Statt der erwarteten Haushaltskonsolidierung würden in Ungarn Defizite von fünf bis sechs Prozent des Bruttoinlandsproduktes in diesem und dem nächsten Jahr erwartet. Ungarn müsste sein Defizit bis 2008 unter die Drei-Prozent-Marke des Stabilitätspaktes senken, um wie geplant 2010 der Währungsunion beitreten zu können.
"Keine angemessenen Schritte"
Die EU-Kommission will am 20. Oktober neue Empfehlungen zu Ungarn vorlegen. "Ich kann bereits sagen, dass Ungarn keine angemessenen Schritte zur Senkung des Defizits ergriffen hat", sagte der EU-Währungskommissar Joaquin Almunia im Rahmen des Treffens der EU-Finanzminister in Luxemburg.
Da Ungarn die gemeinsame Währung noch nicht eingeführt hat, ist das Land vor Sanktionen im EU-Defizitverfahren sicher. Möglich ist allerdings, dass die EU ihre Regionalförderung vorübergehend aussetzt, um Druck auszuüben. "Dieses Thema könnte durchaus auf den Tisch kommen", sagte Koch-Weser auf die Frage nach einem Einfrieren der Kohäsionszahlungen. Mehrere Diplomaten sagten jedoch, eine solche harte Maßnahme sei unwahrscheinlich. Brüssel überweist im Zeitraum 2004 bis 2006 rund 3,2 Milliarden Euro an das neue EU-Mitglied.
Für Ungarns Regierungschef Ferenc Gyurcsany haben der soziale Zusammenhalt und die Wirtschaftsentwicklung einen höheren Stellenwert als die schnelle Teilnahme an der Währungsunion. "Der Euro kann 2010 eingeführt werden, aber als Ministerpräsident habe ich andere Erwägungen im Blick", gab er zu Protokoll. Ungarn könne die Kosten nicht schultern, um sein Defizit bis 2008 unter drei Prozent des Bruttoinlandsproduktes zu senken.

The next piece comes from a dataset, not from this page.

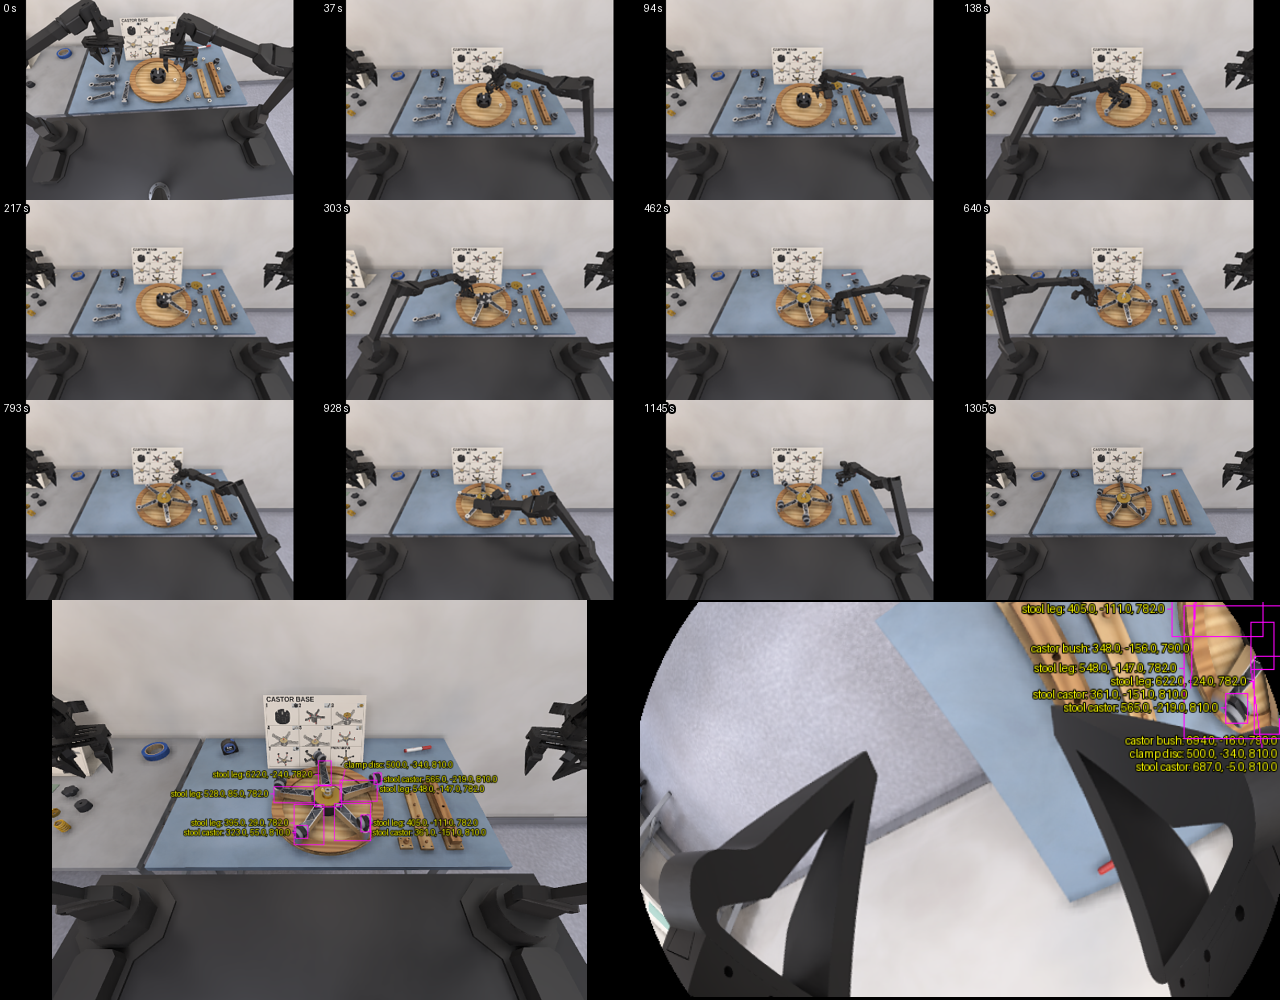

Streit um Inflation und Zins
Zugleich deutete sich bei dem Finanzministertreffen ein EU-interner Streit zu der Frage an, wie die Auswirkungen der durch die hohen Ölpreise angeheizten Inflation einzuschätzen sind. Während die Europäische Zentralbank (EZB) vor so genannten "Zweitrundeneffekten" wie etwa sehr hohen Lohnabschlüssen warnt, sehen die EU-Finanzminister diese Gefahr nicht. Solche Effekte entstehen etwa, wenn ein hoher Lohnabschluss mit den gestiegenen Lebenshaltungskosten begründet wird. Auf diese Weise führt bereits vorhandene Inflation zu weiteren Preissteigerungen. Die Meinungsverschiedenheiten berühren unmittelbar das heikle Thema Zinspolitik: Falls die Zentralbank steigenden Inflationsdruck feststellt, kann sie die historisch niedrigen Zinsen rasch nach oben schrauben.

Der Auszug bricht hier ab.